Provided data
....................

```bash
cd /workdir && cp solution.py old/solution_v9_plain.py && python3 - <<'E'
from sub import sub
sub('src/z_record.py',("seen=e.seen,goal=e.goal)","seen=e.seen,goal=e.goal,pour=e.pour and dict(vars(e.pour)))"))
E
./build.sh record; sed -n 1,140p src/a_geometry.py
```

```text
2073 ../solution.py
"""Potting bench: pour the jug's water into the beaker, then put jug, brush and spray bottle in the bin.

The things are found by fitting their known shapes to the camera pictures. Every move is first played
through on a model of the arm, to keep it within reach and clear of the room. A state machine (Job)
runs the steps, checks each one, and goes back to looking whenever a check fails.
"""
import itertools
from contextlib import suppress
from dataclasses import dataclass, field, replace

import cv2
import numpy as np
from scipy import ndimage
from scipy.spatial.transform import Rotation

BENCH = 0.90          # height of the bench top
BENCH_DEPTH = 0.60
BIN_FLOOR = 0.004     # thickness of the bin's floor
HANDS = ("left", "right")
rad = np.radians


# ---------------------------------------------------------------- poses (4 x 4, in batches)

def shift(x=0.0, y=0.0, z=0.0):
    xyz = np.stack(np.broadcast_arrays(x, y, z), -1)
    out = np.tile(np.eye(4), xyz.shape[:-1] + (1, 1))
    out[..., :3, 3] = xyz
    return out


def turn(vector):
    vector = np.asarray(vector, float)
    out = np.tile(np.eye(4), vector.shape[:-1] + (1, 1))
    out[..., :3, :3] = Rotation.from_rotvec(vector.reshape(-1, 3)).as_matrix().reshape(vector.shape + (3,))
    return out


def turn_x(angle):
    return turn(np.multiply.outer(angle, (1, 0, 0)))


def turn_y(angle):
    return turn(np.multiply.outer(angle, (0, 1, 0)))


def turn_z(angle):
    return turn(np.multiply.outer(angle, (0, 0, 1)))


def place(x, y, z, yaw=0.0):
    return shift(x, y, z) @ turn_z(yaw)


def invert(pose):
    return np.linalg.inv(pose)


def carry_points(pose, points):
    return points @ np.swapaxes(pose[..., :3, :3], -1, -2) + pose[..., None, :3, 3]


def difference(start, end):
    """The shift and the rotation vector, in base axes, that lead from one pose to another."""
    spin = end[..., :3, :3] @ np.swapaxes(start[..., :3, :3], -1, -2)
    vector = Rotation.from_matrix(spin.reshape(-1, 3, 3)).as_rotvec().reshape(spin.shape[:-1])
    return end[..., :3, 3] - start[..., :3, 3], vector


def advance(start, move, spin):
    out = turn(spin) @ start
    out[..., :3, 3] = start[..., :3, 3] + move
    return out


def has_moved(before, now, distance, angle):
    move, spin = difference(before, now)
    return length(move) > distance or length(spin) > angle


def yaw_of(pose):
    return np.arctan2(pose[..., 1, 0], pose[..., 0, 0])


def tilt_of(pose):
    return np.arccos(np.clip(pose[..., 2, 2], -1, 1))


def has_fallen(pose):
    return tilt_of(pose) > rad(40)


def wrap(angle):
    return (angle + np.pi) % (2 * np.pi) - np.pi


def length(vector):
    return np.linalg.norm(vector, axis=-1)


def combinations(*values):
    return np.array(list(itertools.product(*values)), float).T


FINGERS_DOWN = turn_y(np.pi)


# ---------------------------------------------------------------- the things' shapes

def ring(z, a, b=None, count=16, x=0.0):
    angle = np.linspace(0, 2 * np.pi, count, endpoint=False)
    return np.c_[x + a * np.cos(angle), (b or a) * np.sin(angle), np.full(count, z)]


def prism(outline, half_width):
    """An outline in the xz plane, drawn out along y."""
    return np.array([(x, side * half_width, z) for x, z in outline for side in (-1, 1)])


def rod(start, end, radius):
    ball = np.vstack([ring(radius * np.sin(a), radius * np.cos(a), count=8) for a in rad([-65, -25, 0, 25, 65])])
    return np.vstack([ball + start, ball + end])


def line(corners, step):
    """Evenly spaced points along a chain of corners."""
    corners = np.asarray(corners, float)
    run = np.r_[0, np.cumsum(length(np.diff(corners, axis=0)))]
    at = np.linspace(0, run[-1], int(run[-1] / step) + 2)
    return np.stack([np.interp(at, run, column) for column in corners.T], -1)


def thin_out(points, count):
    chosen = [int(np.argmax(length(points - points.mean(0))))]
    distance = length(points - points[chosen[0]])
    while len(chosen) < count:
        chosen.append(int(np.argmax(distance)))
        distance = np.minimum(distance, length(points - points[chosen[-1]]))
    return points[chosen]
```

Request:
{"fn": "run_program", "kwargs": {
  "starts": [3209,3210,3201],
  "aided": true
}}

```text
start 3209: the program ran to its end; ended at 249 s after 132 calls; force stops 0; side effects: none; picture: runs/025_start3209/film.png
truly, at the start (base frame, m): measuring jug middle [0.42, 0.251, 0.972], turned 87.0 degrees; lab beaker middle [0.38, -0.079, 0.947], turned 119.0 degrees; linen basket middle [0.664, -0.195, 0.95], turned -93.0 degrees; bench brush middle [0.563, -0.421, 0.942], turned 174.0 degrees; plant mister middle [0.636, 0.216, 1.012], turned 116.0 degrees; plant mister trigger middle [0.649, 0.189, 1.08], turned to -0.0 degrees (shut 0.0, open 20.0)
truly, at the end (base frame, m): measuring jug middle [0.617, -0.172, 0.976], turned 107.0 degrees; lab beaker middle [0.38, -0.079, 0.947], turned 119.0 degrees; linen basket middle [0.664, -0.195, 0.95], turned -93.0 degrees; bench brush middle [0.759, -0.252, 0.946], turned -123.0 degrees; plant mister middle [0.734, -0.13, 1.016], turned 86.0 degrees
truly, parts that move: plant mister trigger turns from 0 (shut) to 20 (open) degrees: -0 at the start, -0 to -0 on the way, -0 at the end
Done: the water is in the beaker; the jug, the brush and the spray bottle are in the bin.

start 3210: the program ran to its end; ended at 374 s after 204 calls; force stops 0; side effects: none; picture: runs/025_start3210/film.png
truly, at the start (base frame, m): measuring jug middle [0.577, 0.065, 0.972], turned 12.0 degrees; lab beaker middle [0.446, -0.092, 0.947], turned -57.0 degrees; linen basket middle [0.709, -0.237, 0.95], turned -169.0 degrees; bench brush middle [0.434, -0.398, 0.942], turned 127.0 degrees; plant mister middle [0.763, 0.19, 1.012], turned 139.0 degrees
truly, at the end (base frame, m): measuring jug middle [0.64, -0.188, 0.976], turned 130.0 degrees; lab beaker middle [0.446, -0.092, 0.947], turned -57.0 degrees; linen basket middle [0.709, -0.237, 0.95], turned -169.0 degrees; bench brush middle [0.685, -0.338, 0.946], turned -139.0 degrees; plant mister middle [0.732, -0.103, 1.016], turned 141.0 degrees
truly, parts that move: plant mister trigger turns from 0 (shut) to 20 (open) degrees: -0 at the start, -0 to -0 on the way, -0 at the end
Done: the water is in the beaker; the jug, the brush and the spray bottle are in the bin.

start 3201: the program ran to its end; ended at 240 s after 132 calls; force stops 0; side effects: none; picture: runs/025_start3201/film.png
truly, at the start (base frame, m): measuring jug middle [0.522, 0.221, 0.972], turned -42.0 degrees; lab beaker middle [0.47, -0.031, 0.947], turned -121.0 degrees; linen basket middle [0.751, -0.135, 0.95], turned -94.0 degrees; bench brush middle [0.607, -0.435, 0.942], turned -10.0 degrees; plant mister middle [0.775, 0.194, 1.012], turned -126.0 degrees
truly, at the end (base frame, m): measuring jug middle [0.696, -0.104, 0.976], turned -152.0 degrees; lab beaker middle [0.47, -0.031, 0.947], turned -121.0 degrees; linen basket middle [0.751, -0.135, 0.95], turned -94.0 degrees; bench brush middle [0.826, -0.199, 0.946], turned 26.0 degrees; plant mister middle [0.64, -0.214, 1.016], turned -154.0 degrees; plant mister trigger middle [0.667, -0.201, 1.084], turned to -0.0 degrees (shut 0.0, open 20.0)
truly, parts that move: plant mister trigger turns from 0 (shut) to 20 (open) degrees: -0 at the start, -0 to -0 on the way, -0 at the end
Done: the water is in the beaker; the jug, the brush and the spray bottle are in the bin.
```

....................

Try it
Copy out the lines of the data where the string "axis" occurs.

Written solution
    return np.linalg.norm(vector, axis=-1)
    run = np.r_[0, np.cumsum(length(np.diff(corners, axis=0)))]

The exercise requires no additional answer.